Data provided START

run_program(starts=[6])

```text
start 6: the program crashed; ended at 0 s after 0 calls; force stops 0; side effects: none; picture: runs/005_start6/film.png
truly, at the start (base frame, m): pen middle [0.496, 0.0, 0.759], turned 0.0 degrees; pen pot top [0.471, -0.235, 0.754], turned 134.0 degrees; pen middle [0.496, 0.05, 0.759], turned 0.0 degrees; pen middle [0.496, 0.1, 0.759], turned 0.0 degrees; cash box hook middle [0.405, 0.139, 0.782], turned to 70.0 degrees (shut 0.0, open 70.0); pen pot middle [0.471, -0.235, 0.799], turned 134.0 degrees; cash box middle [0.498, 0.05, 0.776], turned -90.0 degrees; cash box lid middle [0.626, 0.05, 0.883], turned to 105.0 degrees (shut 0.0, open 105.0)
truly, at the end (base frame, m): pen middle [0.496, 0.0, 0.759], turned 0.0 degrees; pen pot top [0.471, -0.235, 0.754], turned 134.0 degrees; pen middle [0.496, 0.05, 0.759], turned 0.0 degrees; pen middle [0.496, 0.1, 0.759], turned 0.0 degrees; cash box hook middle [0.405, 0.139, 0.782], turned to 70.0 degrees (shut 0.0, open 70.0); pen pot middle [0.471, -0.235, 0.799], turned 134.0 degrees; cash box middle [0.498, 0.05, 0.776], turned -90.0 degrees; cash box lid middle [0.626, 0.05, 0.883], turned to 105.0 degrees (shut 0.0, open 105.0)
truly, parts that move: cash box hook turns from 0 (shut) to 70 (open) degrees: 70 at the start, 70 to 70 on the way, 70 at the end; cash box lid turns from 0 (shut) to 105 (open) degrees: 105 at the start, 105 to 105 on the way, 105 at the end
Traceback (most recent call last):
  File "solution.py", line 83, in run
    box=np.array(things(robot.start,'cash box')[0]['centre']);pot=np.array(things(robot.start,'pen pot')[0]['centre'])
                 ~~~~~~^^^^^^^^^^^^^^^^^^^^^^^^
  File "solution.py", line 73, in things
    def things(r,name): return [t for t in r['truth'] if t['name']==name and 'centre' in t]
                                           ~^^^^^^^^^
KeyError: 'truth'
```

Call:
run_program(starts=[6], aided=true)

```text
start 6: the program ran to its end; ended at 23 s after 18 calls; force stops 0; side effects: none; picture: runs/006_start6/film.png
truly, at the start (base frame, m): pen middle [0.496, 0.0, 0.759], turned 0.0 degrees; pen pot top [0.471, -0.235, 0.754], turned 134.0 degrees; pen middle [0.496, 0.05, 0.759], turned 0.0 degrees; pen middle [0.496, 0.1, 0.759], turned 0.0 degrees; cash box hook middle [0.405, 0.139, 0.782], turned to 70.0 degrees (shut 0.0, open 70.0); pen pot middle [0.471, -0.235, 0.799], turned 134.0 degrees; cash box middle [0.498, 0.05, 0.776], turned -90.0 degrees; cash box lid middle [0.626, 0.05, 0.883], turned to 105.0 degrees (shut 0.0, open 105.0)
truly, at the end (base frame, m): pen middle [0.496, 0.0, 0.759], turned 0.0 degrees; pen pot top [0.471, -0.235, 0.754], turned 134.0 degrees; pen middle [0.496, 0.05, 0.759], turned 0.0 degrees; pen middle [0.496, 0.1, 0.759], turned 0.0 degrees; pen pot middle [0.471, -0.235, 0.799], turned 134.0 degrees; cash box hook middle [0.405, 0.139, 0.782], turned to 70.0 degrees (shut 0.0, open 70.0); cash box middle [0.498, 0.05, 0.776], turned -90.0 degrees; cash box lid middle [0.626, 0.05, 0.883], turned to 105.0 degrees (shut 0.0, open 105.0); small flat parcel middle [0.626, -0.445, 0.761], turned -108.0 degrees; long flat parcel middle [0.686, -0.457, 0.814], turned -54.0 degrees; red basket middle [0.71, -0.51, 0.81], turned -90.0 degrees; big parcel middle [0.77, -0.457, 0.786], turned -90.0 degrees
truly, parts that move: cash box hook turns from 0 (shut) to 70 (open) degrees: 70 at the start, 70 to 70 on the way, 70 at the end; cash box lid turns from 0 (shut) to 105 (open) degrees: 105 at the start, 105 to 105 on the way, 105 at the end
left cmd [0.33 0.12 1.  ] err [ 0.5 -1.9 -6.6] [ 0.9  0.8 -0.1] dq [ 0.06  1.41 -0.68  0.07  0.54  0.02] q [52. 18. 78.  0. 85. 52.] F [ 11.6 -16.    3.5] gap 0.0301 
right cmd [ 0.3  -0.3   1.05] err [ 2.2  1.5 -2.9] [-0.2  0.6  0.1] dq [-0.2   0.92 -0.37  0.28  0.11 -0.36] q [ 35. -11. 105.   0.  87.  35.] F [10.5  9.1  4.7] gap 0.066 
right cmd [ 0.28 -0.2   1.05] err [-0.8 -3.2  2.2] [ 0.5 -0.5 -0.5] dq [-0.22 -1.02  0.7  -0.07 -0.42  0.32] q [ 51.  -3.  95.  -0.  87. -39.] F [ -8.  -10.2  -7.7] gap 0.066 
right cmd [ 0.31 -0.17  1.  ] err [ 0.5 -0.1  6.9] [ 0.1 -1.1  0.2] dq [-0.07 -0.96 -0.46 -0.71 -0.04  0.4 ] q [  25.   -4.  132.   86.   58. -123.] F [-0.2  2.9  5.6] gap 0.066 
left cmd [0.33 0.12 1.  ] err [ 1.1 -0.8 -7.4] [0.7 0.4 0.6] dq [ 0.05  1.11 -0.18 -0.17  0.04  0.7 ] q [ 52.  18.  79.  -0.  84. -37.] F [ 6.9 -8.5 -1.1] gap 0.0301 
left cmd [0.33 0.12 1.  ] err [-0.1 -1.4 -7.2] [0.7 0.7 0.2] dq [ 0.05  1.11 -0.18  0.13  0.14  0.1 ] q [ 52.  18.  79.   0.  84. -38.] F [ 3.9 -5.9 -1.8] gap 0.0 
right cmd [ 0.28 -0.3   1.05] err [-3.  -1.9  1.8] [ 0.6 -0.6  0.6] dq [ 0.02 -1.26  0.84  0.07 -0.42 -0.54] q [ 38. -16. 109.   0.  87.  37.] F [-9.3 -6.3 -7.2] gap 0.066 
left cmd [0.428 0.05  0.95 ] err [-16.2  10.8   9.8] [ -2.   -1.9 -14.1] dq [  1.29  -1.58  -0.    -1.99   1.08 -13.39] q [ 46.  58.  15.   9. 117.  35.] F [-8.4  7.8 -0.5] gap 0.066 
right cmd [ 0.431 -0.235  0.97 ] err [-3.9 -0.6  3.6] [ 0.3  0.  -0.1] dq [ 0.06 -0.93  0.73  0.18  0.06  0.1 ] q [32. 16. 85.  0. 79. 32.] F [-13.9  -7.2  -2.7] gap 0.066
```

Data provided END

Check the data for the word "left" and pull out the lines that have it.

left cmd [0.33 0.12 1.  ] err [ 0.5 -1.9 -6.6] [ 0.9  0.8 -0.1] dq [ 0.06  1.41 -0.68  0.07  0.54  0.02] q [52. 18. 78.  0. 85. 52.] F [ 11.6 -16.    3.5] gap 0.0301 
left cmd [0.33 0.12 1.  ] err [ 1.1 -0.8 -7.4] [0.7 0.4 0.6] dq [ 0.05  1.11 -0.18 -0.17  0.04  0.7 ] q [ 52.  18.  79.  -0.  84. -37.] F [ 6.9 -8.5 -1.1] gap 0.0301 
left cmd [0.33 0.12 1.  ] err [-0.1 -1.4 -7.2] [0.7 0.7 0.2] dq [ 0.05  1.11 -0.18  0.13  0.14  0.1 ] q [ 52.  18.  79.   0.  84. -38.] F [ 3.9 -5.9 -1.8] gap 0.0 
left cmd [0.428 0.05  0.95 ] err [-16.2  10.8   9.8] [ -2.   -1.9 -14.1] dq [  1.29  -1.58  -0.    -1.99   1.08 -13.39] q [ 46.  58.  15.   9. 117.  35.] F [-8.4  7.8 -0.5] gap 0.066 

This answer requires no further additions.